“Memória de um Assassino” tem uma boa premissa que é desperdiçada por uma narrativa previsível

Legenda: Patrick Dempsey como Angelo.

Patrick Dempsey, que será eternamente lembrado como o Dr. Derek Shepherd de Grey’s Anatomy, interpreta um personagem completamente diferente em Memória de um Assassino. Na série, ele interpreta Ângelo, um assassino de aluguel que leva uma vida dupla: durante o dia executa os serviços encomendados pelo seu chefe e de noite tenta ser um pai de família. A premissa, por si só, desperta curiosidade e promete um suspense psicológico que nos prende.

O grande diferencial da história é que Ângelo enfrenta um diagnóstico de Alzheimer precoce e a partir desse ponto, a série parecia ter todos os ingredientes para explorar dilemas morais, identidade, memória e as consequências de uma profissão marcada pela violência. No entanto, a produção prefere seguir por caminhos muito mais seguros e previsíveis.

Ângelo trabalha para Dutch, dono de um restaurante italiano que também comanda os assassinatos, e conta com a ajuda de Joe, um parceiro em treinamento. Embora essa dinâmica funcione em alguns momentos, Joe acaba sendo um personagem pouco desenvolvido, sem grande impacto na narrativa.

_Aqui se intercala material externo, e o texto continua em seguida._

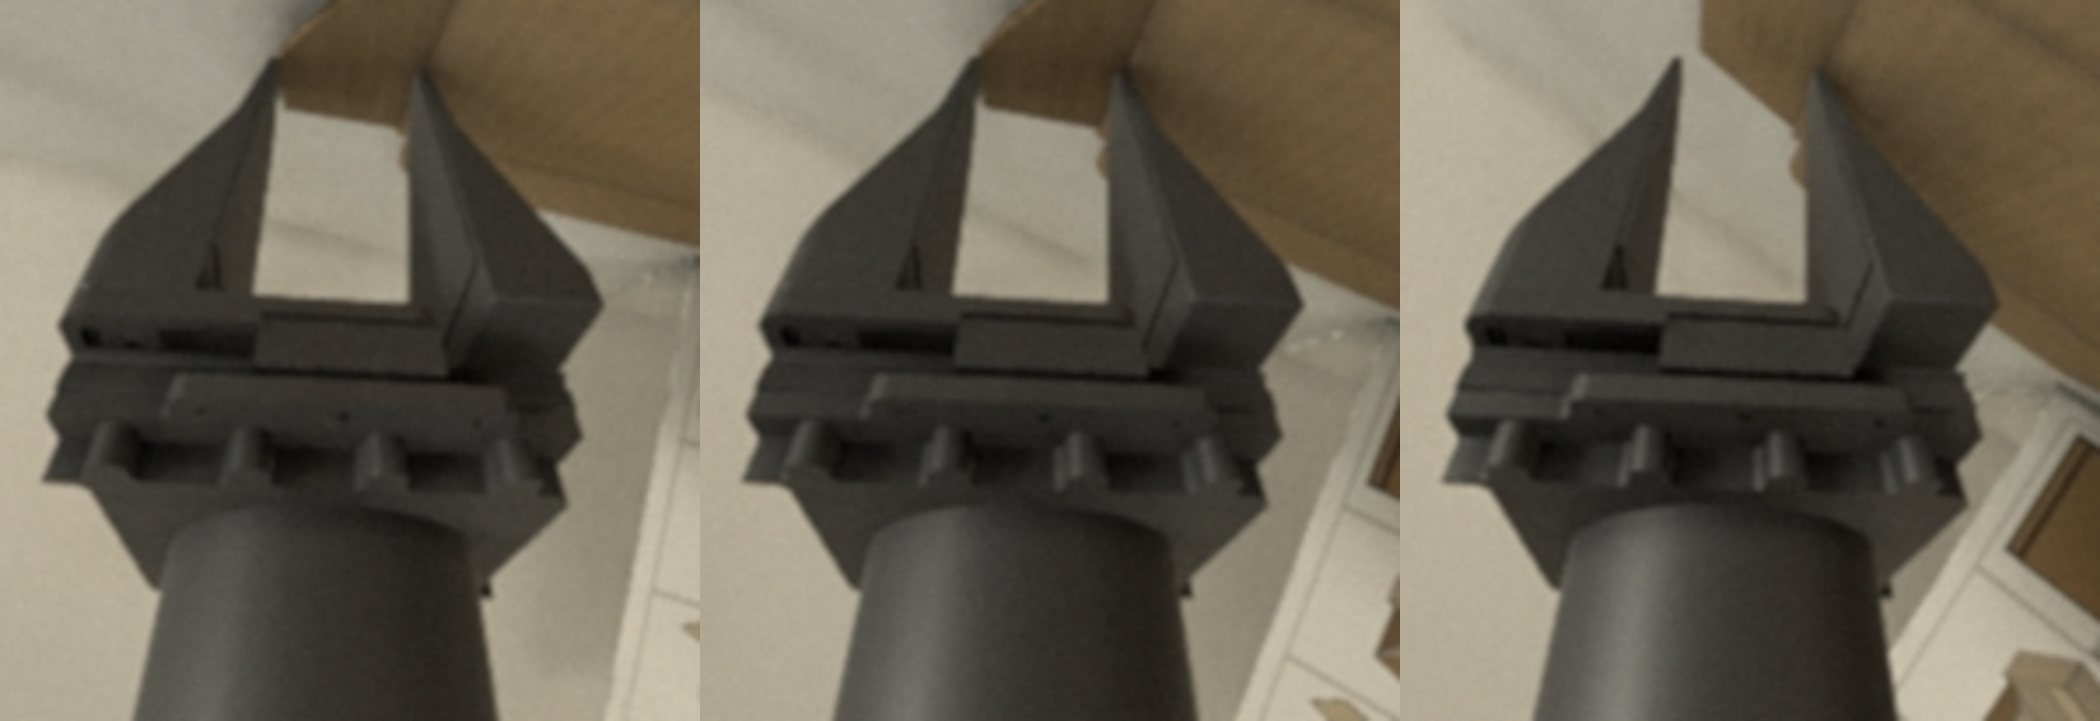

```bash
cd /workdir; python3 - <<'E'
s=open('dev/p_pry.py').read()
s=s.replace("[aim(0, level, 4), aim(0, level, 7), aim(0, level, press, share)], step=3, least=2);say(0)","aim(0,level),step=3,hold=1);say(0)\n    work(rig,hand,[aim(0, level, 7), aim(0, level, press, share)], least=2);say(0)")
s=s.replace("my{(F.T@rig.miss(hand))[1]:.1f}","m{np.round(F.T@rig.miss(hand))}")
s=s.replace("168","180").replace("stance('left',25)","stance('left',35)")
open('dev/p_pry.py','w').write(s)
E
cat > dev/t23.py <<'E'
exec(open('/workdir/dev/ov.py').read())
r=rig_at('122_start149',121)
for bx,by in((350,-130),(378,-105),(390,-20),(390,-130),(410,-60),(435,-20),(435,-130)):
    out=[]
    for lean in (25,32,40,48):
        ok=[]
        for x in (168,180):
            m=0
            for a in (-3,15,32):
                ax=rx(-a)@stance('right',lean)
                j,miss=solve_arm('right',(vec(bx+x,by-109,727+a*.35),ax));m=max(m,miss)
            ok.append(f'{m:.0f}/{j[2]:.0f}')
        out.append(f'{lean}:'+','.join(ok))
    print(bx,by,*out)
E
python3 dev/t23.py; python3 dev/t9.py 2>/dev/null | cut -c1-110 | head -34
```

O maior problema, porém, está no núcleo familiar. Maria, filha de Ângelo, seu marido Jeff e o detetive Dave, ex-namorado dela, protagonizam um triângulo amoroso que pouco acrescenta à história principal. Sempre que a história muda o foco para esses três personagens, o ritmo desacelera, dando a sensação de que estamos assistindo a uma série completamente diferente. Em vez de aumentar a tensão, essas sequências quebram a nossa atenção.

Apesar de apresentar um bom plot twist, a revelação não chega a surpreender como deveria, justamente porque o roteiro entrega pistas demais ao longo dos episódios. O desfecho também acaba se estendendo além do necessário, tornando os momentos finais mais arrastados do que emocionantes.

Isso não significa que Memória de um Assassino seja uma série ruim, Patrick Dempsey entrega uma atuação convincente e consegue transmitir a fragilidade de um homem que, além de esconder sua verdadeira profissão, começa a perder aquilo que mais define quem ele é: suas lembranças. É justamente essa interpretação que sustenta boa parte da experiência.

Com a confirmação de uma segunda temporada, fica a expectativa de que os próximos episódios aproveitem melhor o potencial da premissa. Há muito material para explorar a deterioração da memória de Ângelo e os impactos disso em sua vida dupla.

No fim, Memória de um Assassino é uma série que prende pela ideia inicial, mas decepciona na execução, um suspense que tinha potencial para ser marcante, mas acaba se tornando apenas mais uma história de assassinos de aluguel, com algumas boas ideias que nunca chegam a ser plenamente desenvolvidas.